The role of automation

Many firms have relied on online communication tools to balance reduced resource with increased customer contact volumes during the pandemic.

However, the human touch is imperative to customer service and complaints for those in more complex or sensitive situations. For people who are feeling isolated, there’s a real opportunity for firms to build relationships that will help them feel connected and supported at this time.

The FCA has recommended firms ‘keep the door open’ to automated approaches, though, to free up human resource for delivering appropriate outcomes.

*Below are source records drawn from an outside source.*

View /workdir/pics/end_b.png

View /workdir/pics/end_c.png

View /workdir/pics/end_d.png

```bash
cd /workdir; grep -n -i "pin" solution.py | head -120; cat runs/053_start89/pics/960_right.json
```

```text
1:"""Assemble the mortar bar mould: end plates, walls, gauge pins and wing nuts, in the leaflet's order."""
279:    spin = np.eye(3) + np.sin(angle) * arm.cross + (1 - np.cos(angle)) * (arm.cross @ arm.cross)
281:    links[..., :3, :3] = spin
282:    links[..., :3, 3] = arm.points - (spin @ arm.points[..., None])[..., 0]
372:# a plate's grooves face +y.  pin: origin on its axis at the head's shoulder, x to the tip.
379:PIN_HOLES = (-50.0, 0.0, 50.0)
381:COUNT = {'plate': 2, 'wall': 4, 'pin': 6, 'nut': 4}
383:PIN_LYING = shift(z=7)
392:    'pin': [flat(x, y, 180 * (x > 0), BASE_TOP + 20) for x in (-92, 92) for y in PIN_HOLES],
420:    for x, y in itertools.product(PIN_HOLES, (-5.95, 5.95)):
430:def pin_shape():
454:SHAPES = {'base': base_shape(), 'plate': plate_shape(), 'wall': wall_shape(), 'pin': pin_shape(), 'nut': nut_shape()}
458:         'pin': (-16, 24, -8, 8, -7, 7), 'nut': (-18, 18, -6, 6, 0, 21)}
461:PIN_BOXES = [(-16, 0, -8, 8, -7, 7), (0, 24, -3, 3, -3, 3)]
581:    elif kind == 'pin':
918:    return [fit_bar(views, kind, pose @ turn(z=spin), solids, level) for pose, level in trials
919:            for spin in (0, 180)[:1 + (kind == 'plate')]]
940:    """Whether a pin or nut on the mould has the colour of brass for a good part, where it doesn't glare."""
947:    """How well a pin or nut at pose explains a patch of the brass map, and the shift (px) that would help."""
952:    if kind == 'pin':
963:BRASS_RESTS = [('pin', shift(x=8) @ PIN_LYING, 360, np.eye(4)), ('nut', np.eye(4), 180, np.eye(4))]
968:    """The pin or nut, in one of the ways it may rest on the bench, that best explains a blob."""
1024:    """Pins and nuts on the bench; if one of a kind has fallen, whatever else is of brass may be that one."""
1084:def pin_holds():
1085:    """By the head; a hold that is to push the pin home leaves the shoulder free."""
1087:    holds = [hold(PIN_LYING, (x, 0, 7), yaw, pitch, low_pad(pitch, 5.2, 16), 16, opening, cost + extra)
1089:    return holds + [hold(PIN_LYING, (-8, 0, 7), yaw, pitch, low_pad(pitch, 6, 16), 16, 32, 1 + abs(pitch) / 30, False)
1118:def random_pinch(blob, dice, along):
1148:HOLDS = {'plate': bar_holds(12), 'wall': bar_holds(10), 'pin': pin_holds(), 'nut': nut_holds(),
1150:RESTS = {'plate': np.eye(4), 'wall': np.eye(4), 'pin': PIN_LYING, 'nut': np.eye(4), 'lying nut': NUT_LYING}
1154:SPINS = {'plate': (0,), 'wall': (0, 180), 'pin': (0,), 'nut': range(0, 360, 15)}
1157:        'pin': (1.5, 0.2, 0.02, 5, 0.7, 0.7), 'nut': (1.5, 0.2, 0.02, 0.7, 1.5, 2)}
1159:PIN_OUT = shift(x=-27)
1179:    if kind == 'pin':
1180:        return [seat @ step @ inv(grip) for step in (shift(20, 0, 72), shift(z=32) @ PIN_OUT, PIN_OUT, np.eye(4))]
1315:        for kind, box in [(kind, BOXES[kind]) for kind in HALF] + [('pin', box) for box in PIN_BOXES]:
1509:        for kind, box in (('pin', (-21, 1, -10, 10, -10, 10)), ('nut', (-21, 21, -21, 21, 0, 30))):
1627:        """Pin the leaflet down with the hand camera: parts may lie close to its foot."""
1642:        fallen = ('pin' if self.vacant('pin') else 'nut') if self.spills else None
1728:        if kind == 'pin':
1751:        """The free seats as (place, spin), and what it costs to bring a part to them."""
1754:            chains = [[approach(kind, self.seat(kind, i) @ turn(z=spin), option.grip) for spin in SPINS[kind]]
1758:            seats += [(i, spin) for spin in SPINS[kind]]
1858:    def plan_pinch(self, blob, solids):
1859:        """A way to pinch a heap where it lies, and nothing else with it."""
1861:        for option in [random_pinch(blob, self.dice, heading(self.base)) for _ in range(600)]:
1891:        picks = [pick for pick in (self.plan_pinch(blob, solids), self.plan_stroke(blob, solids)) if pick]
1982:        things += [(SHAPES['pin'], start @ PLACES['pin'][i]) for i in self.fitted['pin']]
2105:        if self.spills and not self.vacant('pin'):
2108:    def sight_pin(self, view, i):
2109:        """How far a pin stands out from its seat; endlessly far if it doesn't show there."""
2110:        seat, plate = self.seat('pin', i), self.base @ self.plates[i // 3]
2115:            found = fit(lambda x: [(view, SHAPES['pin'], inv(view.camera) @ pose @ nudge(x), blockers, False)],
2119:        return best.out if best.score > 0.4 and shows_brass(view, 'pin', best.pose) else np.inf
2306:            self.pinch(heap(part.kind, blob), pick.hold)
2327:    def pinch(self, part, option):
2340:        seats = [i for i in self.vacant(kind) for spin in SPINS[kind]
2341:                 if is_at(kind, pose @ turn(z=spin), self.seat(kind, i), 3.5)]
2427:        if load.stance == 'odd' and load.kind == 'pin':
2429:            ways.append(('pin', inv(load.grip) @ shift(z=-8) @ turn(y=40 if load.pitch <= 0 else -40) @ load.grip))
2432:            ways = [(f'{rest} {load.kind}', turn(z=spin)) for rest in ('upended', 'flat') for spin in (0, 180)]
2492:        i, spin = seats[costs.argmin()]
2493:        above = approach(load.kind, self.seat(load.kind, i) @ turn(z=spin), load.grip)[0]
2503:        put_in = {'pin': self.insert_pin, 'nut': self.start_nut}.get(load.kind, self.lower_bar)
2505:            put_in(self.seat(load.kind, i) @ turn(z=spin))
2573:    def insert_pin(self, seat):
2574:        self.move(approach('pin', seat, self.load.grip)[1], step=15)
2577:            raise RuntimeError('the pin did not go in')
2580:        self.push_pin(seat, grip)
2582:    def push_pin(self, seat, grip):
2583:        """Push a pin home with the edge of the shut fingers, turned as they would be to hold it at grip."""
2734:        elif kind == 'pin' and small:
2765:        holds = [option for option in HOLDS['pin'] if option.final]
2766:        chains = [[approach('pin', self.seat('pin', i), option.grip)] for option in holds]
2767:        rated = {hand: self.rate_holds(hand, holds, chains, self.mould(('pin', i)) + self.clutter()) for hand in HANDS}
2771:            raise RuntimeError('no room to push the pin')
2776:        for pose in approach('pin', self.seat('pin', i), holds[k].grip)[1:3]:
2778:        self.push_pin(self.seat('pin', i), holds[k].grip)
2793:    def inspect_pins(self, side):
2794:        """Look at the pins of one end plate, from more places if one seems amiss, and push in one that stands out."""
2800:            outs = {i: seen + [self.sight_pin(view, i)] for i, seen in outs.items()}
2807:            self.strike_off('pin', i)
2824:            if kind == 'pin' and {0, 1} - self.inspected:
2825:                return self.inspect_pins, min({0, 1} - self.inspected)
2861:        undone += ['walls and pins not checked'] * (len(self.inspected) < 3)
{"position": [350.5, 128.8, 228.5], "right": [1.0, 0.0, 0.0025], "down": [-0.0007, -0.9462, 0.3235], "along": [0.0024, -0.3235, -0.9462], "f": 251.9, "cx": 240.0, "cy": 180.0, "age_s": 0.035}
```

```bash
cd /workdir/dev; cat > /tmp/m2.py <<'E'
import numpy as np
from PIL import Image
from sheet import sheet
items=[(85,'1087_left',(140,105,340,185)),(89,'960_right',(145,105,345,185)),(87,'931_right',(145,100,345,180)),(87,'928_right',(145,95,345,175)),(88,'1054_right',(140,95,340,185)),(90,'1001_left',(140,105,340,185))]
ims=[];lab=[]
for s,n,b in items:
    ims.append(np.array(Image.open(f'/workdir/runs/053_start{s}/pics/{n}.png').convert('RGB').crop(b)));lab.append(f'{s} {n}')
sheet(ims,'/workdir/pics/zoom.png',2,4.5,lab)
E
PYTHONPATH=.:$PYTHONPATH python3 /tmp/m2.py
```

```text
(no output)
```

For example, data-led insights can help flag those moving into vulnerability through analysis of bank statements and payments. Such automation can help flag more vulnerable borrowers for a more personal, bespoke approach as early as possible, ensuring they don’t slip through the net.

A holistic, omnichannel approach

Many customers also now expect a fully digital, seamless communication experience with their bank or building society.

Understandably, they no longer have a single, static channel of choice for contact and instead, require an omnichannel customer service and complaints experience.

To manage changing customer needs, front line staff require a ‘single customer view’ which can amalgamate and process the different interactions a firm has had with each individual. Again, technology has a role to play in providing customer service teams with a higher chance of spotting vulnerability and creating the opportunity for a deeper customer relationship.

Support for teams

A tailored approach to customer service also requires a more agile workforce and flexibility in operational capacity planning.

Whilst customers were forgiving of firms taking time to respond at the beginning of the pandemic, they now expect to receive a more normal level of service.

As customer service and complaints staff continue to split their time between the office and remote working, it is important to keep teams motivated in order to drive the best outcomes for customers.

Key to maintaining morale is providing sufficient capacity to allow call handlers to understand and empathise with the needs of customers in financial difficulty.

Together, these measures can ensure that borrowers who suffer a loss of income are supported in the most empathetic, efficient, and effective manner possible.

Firms that can foster a customer-centric internal culture whilst prioritising those who find themselves vulnerable, will reap the rewards with more satisfied, loyal, customers following the pandemic.